Crop Adventure

AgriNews photo/Jeannine Otto It’s not just about growing the crop, it’s about getting it in from the field. A hands-on demonstration of a grain elevator gives students the opportunity to get a larger-than-life look at kernels of “corn” — an activity as they load the kernels onto a conveyor that takes them into a bin. Presentations about yield help guests get a better idea of how many bushels farmers can grow. 

“If you look over on this wall, you’ll see that we have a live population counter. That is keeping track of how many people are alive on Earth right now,” guide Chris Deer said.

“In the time that you guys have been in here, over 342 people have been born, by the time you leave, likely over 1,000 people will have been born,” said Deer of the counter, which updates every two minutes.
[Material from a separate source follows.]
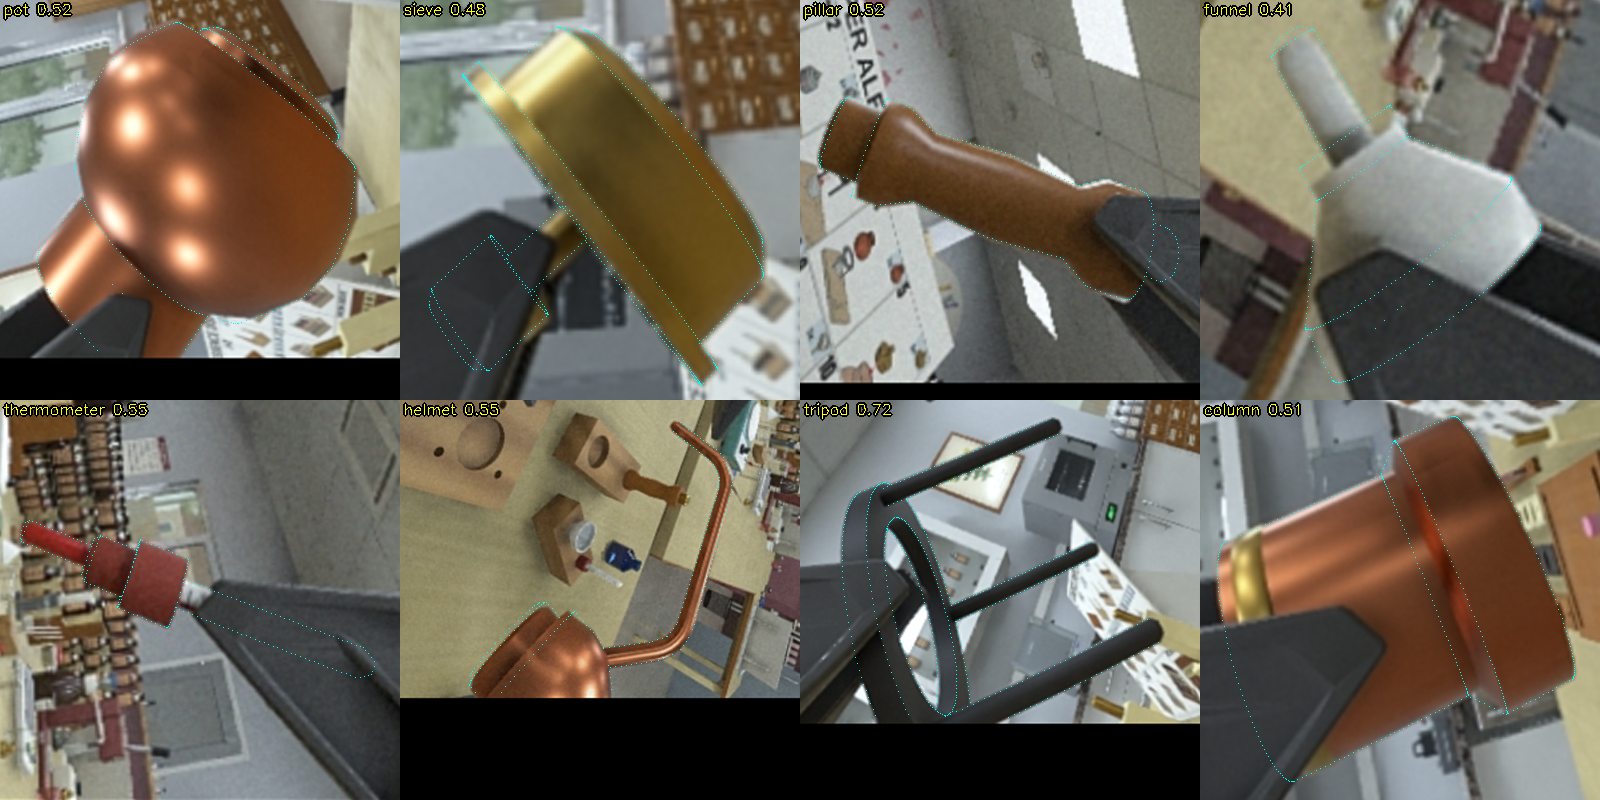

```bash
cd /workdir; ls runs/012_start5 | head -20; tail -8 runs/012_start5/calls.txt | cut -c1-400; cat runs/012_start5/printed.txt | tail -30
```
“How will we be able to feed all these people who are being born? As you explore the crop adventure today, you’ll learn just how farmers are trying to do that,” he said.

Getting Grounded

Walking into the Battle Underground room feels like walking literally underground. The room is modeled with the curves and planes of what a cave dug out of the soil might feel like, complete with slugs and worms in the ceiling and roots dangling from above. Interactive stations let guests learn about underground pests, different types of soils and their qualities and how rain and water move through soil.

Farmers For The Win

As visitors leave the Battle Underground, they enter Winning in the Field. That area features exhibits about farming, from planting to harvest and grain storage, including a hands-on demonstration of how a grain elevator and bin storage works, with students loading large “kernels” of corn onto a conveyor, which takes the corn into a bin and drops it down. Touchscreen exhibits let guests move tractors and planters across a field and also identify disease-causing fungus under a microscope.

Guests leave the room to take a leisurely walk through “Farmington,” a village with shops and stores that sell everything a farmer — and a consumer — might need, including signs printed with soybean ink.

As they leave the Winfield Crop Adventure, modern and future technology is on display, including seed chipping machines and displays on GMOs.